It’s Time for Health Systems to Reimagine the Waiting Room Experience

By Robert DiFalco, Chief Technology Officer, Bright.md
Twitter: @BrightMD_Health

If there’s one thing patients haven’t missed about the healthcare experience during the pandemic, it’s the waiting room. The widespread use of telehealth–including video calls, asynchronous care, or secure messaging exchanges between providers and patients–has meant fewer trips to the doctor’s office and less time idly looking through magazines in the waiting room.

With patients beginning to access more routine care, face-to-face visits, and elective surgeries, the idea of a crowded waiting room, with people sitting elbow to elbow sharing germs, seems more anachronistic than ever. Waiting room crowding is at its peak during the cold and flu season, when people seek treatment from an ER, or outpatient settings like an urgent care or walk-in clinic, and spend time filling out forms. This will be worsened if COVID-19 becomes an endemic flu alongside seasonal viruses.

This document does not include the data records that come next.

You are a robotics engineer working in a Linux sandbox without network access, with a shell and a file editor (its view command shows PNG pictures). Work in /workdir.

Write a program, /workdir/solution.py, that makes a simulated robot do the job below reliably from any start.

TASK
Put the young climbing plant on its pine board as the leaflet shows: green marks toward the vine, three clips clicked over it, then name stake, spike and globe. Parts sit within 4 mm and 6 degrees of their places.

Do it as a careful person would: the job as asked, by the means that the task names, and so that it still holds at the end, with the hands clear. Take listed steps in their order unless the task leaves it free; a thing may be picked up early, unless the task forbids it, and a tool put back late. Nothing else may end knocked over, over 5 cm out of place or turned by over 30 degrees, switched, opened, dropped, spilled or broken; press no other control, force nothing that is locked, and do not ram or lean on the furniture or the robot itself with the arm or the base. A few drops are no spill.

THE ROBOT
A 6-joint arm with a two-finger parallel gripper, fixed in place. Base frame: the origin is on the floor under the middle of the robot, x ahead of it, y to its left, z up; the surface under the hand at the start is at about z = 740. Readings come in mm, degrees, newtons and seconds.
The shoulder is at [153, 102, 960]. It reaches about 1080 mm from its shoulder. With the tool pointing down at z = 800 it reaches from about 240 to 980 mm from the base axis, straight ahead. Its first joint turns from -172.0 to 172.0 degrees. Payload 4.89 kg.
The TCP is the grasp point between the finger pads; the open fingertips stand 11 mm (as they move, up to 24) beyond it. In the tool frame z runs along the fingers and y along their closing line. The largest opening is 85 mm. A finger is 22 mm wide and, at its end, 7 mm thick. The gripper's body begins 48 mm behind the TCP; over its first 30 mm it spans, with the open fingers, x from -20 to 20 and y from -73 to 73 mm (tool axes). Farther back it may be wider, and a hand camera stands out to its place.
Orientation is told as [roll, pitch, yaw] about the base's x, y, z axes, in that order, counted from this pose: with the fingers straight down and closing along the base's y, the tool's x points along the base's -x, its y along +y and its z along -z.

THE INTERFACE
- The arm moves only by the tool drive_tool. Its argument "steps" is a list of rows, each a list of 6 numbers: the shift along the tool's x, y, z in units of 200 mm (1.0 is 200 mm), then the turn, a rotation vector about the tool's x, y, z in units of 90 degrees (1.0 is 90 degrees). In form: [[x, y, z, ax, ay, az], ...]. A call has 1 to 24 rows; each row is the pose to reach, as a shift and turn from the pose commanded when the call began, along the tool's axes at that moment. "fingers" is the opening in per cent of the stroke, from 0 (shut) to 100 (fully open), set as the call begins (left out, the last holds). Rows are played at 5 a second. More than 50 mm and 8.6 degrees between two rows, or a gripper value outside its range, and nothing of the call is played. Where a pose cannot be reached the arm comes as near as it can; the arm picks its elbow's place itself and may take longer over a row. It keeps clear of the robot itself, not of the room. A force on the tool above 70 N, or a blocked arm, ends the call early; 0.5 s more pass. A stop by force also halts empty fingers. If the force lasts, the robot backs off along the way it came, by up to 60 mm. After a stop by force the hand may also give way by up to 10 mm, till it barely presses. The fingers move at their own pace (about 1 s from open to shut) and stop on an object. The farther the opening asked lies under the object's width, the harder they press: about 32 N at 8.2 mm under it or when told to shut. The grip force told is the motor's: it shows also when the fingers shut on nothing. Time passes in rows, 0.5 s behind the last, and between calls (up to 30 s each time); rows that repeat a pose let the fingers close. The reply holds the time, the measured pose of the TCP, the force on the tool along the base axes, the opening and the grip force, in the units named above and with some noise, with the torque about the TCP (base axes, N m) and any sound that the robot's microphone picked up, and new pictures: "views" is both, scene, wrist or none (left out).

A Qualtrics 2019 survey found that an unpleasant waiting room experience was the top reason patients would not return to a healthcare facility–whether it be primary care, emergency rooms or urgent care. Now is the time for health systems to reimagine the waiting room and intake experience to make it more convenient—even pleasant—for both the patient and provider.

But this doesn’t mean creating a so-called virtual waiting room is the solution. This means giving patients the tools to handle intake and prepare for their appointment on their own time. Sending them a link to complete an online pre-visit interview that collects their chief complaint and symptoms ahead of their appointment means they can answer common questions and fill out forms on their own terms. Regardless of which venue the patient ultimately receives care—in-person or from their home—they can feel confident that they’ve shared all of their details with their doctor ahead of their appointment.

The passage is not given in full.